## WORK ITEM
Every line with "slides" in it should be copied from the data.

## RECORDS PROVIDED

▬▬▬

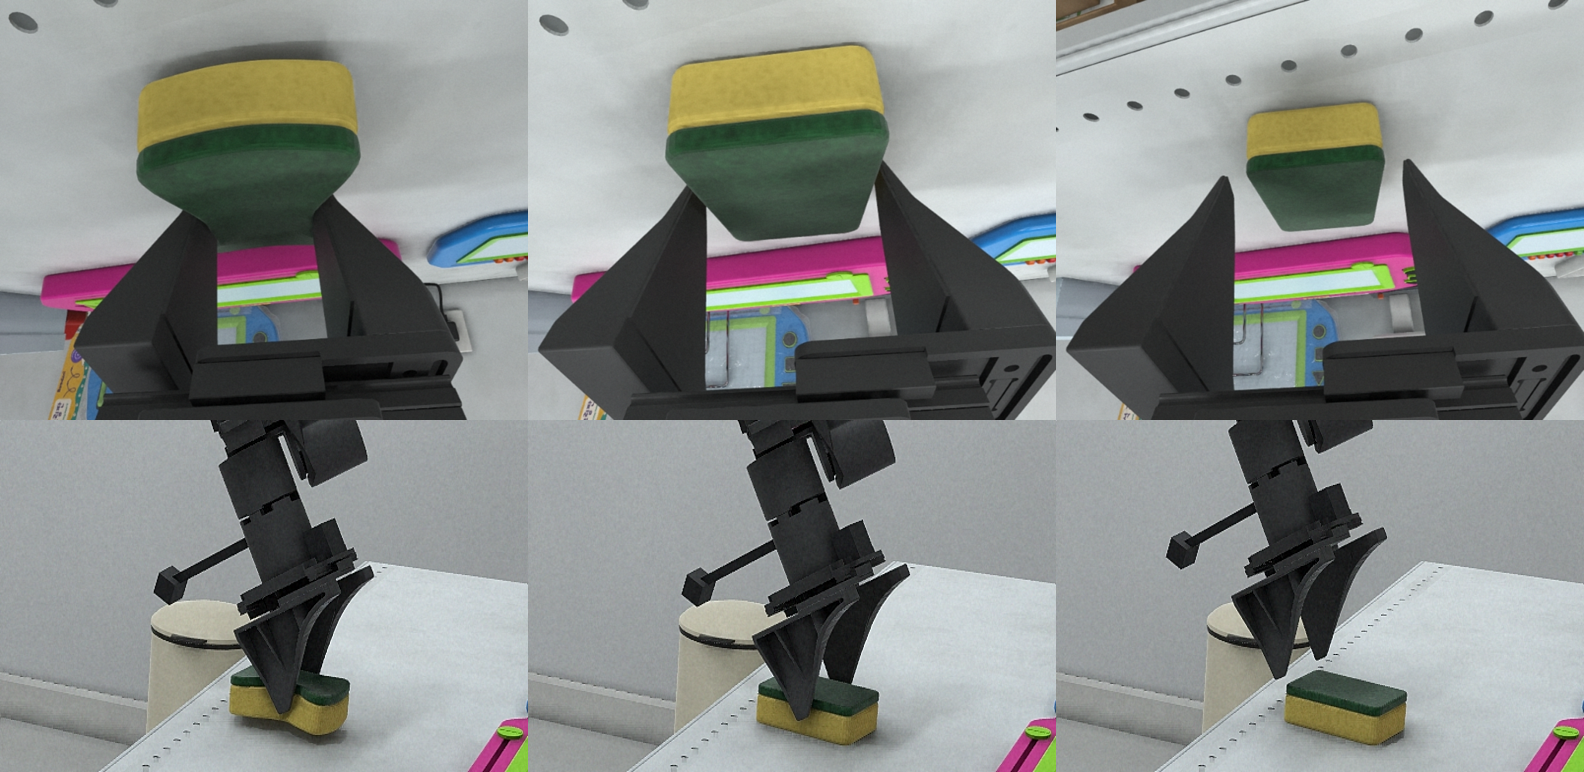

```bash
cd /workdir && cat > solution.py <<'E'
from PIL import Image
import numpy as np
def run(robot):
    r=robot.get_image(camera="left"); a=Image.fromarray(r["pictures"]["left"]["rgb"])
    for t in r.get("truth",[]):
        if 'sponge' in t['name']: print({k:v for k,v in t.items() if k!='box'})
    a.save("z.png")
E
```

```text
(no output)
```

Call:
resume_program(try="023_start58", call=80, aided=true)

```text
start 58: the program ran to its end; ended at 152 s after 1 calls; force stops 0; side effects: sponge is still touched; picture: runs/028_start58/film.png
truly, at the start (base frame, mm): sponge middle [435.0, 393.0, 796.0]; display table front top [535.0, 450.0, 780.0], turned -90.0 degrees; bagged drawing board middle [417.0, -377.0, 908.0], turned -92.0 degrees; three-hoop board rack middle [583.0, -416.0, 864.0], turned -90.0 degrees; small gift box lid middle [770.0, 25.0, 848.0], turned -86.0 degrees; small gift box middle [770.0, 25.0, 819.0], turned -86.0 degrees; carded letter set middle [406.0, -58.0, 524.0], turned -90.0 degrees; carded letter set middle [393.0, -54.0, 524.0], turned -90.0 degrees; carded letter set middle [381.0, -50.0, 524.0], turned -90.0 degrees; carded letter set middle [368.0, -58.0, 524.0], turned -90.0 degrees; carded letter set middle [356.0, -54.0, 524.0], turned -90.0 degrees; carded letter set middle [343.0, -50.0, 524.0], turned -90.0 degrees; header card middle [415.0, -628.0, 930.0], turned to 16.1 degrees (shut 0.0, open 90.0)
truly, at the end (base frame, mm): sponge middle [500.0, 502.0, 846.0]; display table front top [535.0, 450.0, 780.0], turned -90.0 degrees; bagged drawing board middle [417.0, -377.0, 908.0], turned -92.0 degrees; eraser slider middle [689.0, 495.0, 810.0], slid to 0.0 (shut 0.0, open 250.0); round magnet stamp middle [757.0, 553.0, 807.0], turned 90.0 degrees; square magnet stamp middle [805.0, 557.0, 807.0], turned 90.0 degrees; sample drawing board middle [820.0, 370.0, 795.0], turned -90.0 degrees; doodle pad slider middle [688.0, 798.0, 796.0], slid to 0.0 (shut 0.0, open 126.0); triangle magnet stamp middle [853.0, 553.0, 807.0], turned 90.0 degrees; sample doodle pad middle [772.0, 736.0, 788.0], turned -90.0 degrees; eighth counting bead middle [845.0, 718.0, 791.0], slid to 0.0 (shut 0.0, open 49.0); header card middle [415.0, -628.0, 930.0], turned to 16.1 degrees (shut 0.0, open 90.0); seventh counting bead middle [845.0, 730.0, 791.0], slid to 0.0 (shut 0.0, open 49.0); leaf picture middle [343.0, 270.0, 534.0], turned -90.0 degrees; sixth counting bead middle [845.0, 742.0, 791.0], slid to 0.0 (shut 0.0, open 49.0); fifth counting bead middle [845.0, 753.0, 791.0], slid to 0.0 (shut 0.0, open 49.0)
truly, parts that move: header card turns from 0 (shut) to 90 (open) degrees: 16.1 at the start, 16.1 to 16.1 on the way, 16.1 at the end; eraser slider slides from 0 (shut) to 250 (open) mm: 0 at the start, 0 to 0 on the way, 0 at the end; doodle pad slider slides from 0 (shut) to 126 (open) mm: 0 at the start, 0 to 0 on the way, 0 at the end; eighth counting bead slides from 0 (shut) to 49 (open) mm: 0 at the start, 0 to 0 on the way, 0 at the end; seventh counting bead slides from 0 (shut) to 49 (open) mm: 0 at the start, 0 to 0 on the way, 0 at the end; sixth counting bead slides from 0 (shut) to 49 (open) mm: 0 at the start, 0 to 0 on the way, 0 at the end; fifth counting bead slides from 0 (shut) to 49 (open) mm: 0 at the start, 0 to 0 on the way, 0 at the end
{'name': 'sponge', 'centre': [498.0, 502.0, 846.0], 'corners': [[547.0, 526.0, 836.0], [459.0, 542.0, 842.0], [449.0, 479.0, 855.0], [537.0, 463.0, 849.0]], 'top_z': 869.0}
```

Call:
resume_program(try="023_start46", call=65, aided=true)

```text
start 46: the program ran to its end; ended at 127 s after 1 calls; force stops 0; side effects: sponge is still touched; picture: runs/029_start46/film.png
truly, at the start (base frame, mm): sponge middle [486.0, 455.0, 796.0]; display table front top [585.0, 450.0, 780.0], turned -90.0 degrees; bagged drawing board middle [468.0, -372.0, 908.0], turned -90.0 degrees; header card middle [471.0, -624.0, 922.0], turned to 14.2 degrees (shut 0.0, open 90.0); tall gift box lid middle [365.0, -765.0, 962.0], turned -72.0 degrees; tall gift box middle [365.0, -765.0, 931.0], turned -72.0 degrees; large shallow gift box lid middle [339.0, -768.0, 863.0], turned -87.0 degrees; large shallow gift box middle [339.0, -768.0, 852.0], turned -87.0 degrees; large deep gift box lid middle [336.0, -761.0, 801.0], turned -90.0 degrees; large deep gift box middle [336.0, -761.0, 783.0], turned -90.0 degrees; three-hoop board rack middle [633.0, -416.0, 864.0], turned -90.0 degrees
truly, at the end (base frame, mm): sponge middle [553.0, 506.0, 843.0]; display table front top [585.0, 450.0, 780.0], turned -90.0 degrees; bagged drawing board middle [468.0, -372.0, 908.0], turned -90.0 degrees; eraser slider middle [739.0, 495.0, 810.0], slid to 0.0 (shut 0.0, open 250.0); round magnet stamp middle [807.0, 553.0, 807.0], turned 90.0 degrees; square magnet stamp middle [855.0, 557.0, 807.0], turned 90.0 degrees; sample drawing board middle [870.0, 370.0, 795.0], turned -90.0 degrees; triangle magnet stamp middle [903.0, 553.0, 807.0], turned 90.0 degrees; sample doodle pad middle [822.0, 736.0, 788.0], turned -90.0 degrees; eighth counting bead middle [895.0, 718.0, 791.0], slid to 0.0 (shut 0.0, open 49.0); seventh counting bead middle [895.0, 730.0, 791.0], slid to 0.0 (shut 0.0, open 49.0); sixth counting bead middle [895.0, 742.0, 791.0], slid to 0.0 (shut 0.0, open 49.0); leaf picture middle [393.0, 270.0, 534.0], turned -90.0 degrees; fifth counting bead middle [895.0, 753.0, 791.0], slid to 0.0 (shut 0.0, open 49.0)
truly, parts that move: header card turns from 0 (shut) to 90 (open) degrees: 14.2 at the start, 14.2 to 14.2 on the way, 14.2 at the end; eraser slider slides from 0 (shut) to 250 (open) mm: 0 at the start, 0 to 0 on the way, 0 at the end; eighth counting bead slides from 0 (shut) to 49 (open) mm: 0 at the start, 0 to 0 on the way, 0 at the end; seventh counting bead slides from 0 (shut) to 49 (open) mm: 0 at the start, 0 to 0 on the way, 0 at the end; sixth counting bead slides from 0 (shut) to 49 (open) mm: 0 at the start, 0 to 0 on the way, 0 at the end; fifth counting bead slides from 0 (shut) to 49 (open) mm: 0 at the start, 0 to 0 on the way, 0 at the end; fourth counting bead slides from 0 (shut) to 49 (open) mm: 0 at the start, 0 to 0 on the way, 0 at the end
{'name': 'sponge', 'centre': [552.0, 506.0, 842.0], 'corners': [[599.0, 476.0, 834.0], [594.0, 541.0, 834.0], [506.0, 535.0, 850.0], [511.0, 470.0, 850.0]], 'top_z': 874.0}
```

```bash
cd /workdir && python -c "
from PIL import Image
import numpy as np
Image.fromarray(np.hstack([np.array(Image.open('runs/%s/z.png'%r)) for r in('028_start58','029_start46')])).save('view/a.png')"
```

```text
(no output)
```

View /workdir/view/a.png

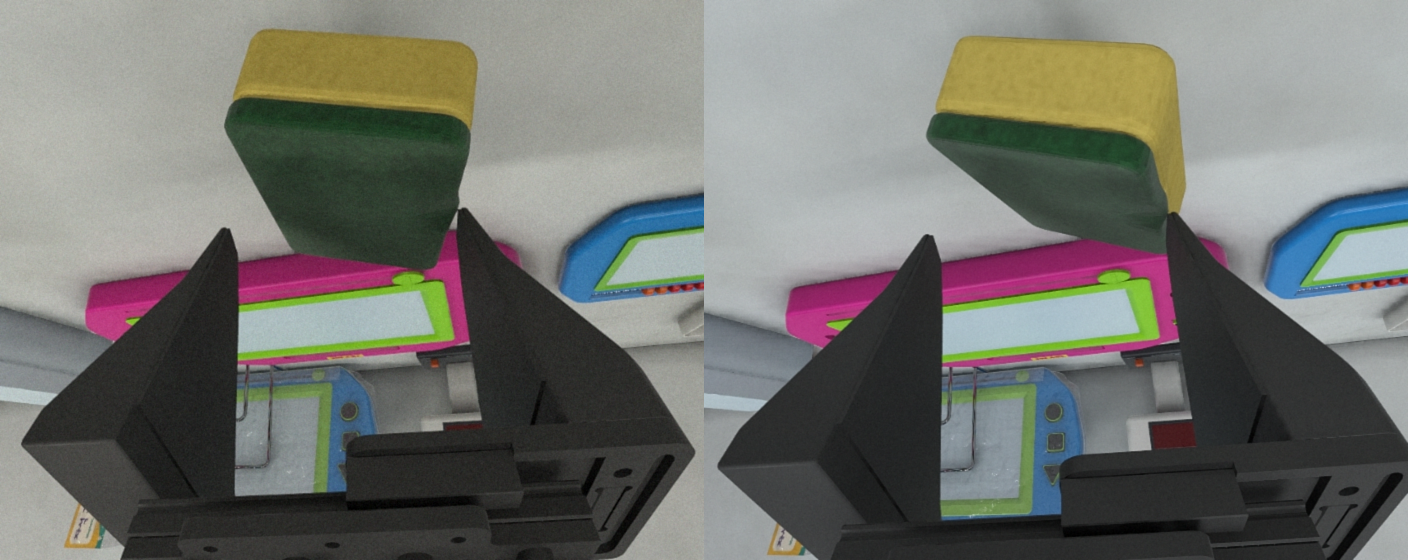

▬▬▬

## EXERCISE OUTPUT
truly, parts that move: header card turns from 0 (shut) to 90 (open) degrees: 16.1 at the start, 16.1 to 16.1 on the way, 16.1 at the end; eraser slider slides from 0 (shut) to 250 (open) mm: 0 at the start, 0 to 0 on the way, 0 at the end; doodle pad slider slides from 0 (shut) to 126 (open) mm: 0 at the start, 0 to 0 on the way, 0 at the end; eighth counting bead slides from 0 (shut) to 49 (open) mm: 0 at the start, 0 to 0 on the way, 0 at the end; seventh counting bead slides from 0 (shut) to 49 (open) mm: 0 at the start, 0 to 0 on the way, 0 at the end; sixth counting bead slides from 0 (shut) to 49 (open) mm: 0 at the start, 0 to 0 on the way, 0 at the end; fifth counting bead slides from 0 (shut) to 49 (open) mm: 0 at the start, 0 to 0 on the way, 0 at the end
truly, parts that move: header card turns from 0 (shut) to 90 (open) degrees: 14.2 at the start, 14.2 to 14.2 on the way, 14.2 at the end; eraser slider slides from 0 (shut) to 250 (open) mm: 0 at the start, 0 to 0 on the way, 0 at the end; eighth counting bead slides from 0 (shut) to 49 (open) mm: 0 at the start, 0 to 0 on the way, 0 at the end; seventh counting bead slides from 0 (shut) to 49 (open) mm: 0 at the start, 0 to 0 on the way, 0 at the end; sixth counting bead slides from 0 (shut) to 49 (open) mm: 0 at the start, 0 to 0 on the way, 0 at the end; fifth counting bead slides from 0 (shut) to 49 (open) mm: 0 at the start, 0 to 0 on the way, 0 at the end; fourth counting bead slides from 0 (shut) to 49 (open) mm: 0 at the start, 0 to 0 on the way, 0 at the end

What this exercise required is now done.